What is the influence of knee joint movement on the maximal average mechanical power output of human quadriceps femoris muscle?

Performance during motor activities such as wheelchair riding, cycling, rowing and speed skating, depends critically on the average mechanical power output (AMPO) produced by the muscles. To maximise short-duration performance, limb movements should allow muscles to deliver maximal AMPO. However, it is unclear which movement maximises AMPO of human muscle. In this study, we employed a Hill-type muscle-tendon-complex (MTC) model to predict the maximally attainable AMPO of human m. quadriceps femoris for various imposed periodic knee joint movements.
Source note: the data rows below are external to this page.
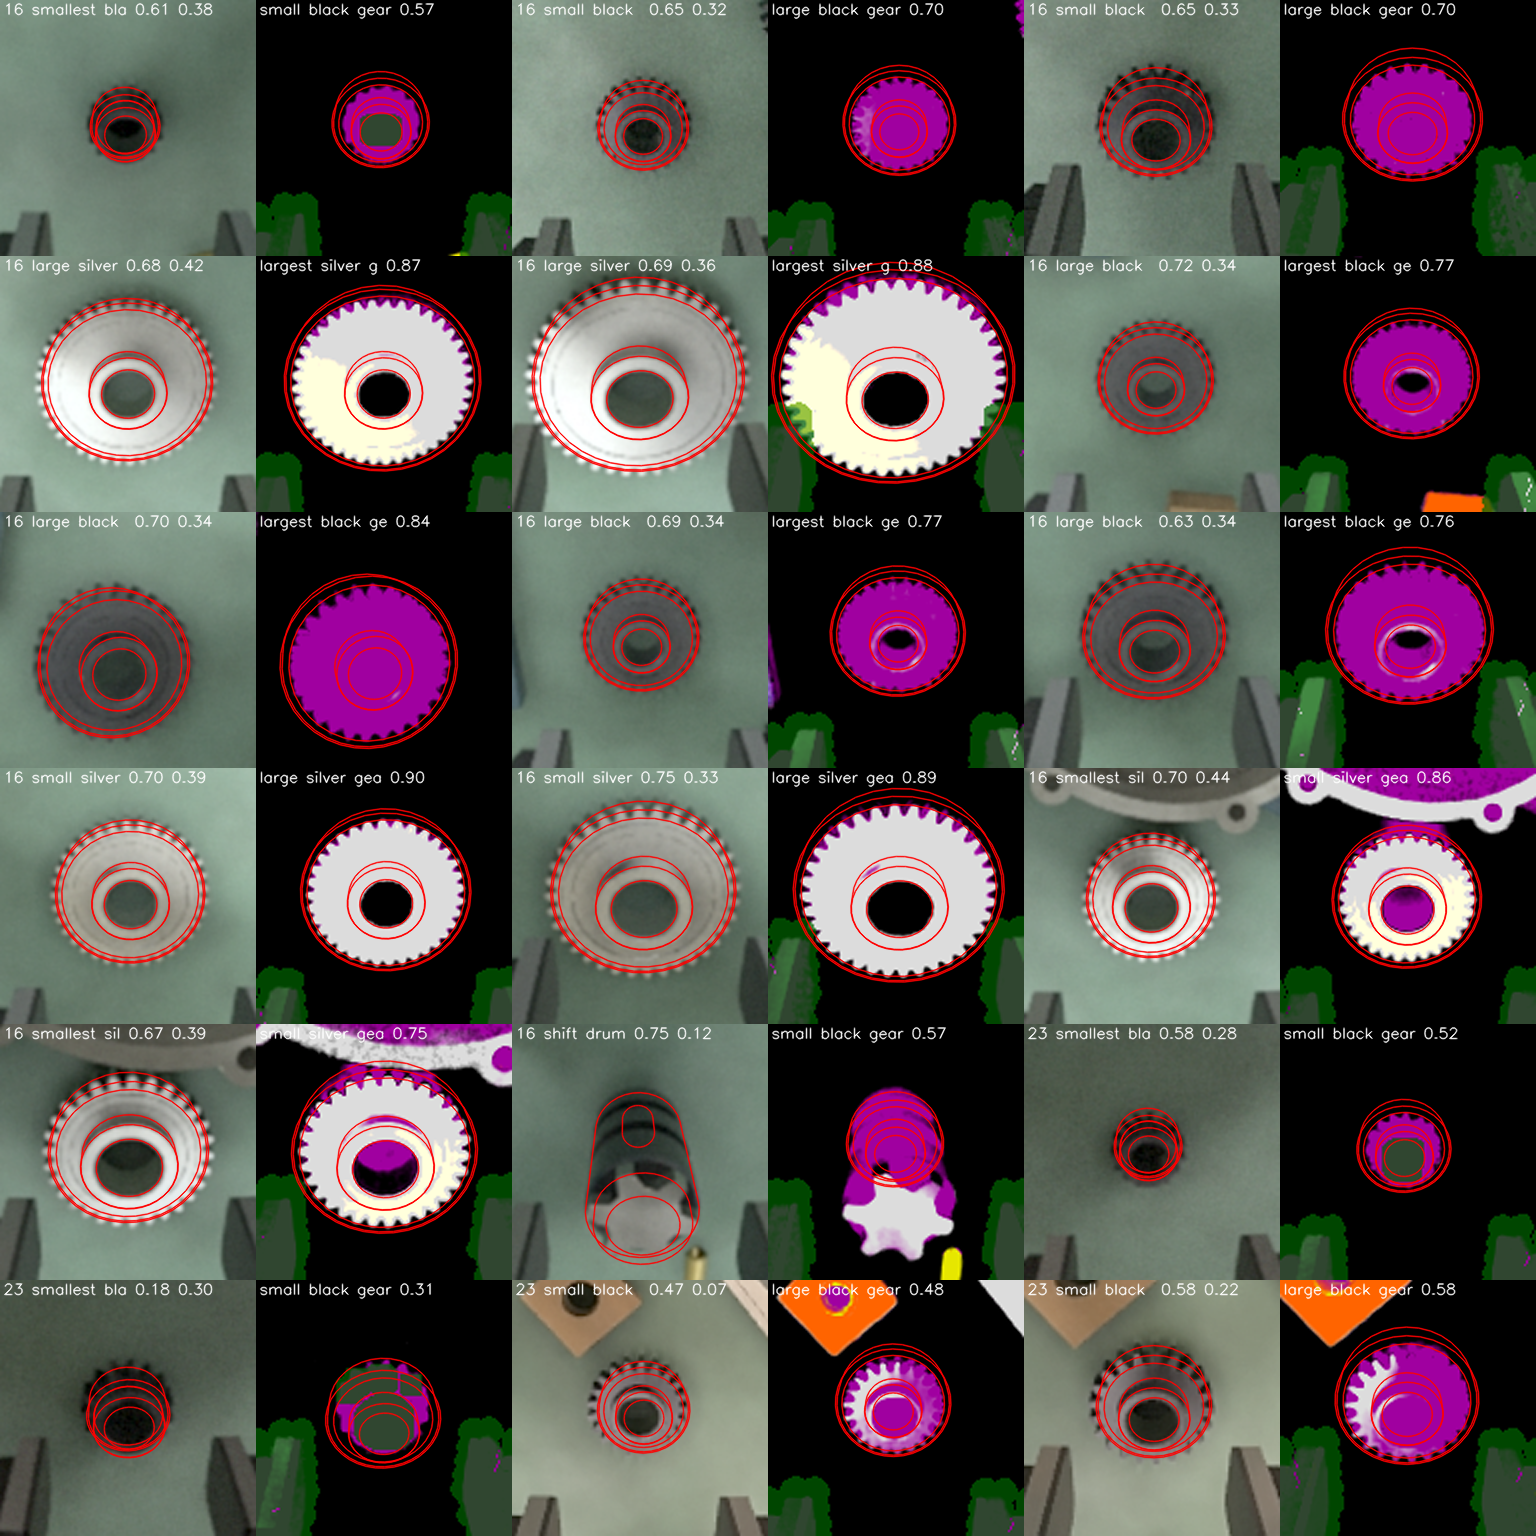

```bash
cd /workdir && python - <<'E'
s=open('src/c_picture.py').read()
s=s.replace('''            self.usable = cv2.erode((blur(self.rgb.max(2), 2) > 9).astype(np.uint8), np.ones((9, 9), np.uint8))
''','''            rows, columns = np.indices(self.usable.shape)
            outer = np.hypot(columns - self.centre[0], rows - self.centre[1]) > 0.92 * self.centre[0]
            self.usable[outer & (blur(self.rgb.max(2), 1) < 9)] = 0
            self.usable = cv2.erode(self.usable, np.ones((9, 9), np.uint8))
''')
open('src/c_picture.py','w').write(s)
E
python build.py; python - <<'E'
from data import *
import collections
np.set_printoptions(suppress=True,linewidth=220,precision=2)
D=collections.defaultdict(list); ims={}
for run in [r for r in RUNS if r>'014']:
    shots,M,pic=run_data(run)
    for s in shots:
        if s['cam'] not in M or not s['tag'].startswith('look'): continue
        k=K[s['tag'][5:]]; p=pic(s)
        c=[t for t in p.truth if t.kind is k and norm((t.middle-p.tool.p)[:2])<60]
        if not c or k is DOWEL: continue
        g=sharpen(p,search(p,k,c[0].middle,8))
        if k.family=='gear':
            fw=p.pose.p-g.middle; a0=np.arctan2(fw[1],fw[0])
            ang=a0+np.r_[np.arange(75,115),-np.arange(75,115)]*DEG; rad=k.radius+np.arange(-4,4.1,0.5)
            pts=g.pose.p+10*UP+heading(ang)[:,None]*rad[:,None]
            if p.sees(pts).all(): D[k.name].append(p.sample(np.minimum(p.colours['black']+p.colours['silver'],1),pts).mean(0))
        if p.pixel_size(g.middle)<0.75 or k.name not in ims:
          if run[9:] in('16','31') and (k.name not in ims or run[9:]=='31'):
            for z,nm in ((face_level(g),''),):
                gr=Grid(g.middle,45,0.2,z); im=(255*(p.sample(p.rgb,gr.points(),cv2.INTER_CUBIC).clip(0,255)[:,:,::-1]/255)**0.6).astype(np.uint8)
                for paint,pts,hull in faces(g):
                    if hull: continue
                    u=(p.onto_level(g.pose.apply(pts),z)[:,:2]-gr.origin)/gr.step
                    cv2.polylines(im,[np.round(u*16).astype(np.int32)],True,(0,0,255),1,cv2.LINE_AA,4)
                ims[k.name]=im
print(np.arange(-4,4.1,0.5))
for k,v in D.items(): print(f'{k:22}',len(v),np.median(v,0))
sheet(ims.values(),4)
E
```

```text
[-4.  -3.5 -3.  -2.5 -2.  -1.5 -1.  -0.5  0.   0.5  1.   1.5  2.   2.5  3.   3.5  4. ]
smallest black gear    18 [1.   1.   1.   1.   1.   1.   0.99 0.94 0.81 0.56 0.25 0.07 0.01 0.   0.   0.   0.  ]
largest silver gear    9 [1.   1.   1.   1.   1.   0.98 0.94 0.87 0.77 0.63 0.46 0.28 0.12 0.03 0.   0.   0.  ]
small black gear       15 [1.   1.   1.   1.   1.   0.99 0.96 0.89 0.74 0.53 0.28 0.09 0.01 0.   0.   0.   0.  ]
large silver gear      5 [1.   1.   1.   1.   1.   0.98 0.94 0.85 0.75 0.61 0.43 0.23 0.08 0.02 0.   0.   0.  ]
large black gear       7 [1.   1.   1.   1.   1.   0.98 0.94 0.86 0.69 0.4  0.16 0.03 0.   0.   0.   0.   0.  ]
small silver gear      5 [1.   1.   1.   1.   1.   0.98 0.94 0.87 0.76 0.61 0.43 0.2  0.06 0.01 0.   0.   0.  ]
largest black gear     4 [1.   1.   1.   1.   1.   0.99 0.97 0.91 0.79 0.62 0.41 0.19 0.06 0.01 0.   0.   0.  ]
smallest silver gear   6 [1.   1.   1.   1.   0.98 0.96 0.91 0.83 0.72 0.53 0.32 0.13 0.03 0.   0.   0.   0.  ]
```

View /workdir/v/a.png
Based on these predictions, we selected one set of conditions predicted to yield identical maximally attainable AMPO despite substantial variations in knee joint movements and another set of conditions predicted to yield substantial variations in maximally attainable AMPO. In the experiment, periodic knee joint movements were fully imposed by a knee dynamometer. Participants were instructed to maximise AMPO and, to this end, received visual feedback on their cumulative mechanical work throughout each cycle. Experimental data closely matched predictions derived from the Hill-type MTC model, confirming the validity of the model. Model predictions showed a substantial influence of knee joint movement on the maximally attainable AMPO. Specifically, predictions revealed a strong interaction between cycle frequency and knee joint excursion: increasing one necessitates a decrease in the other to maximise AMPO. Even more interestingly, m. quadriceps femoris should spend about 80% of the cycle duration while shortening, independent of cycle frequency and/or knee joint excursion.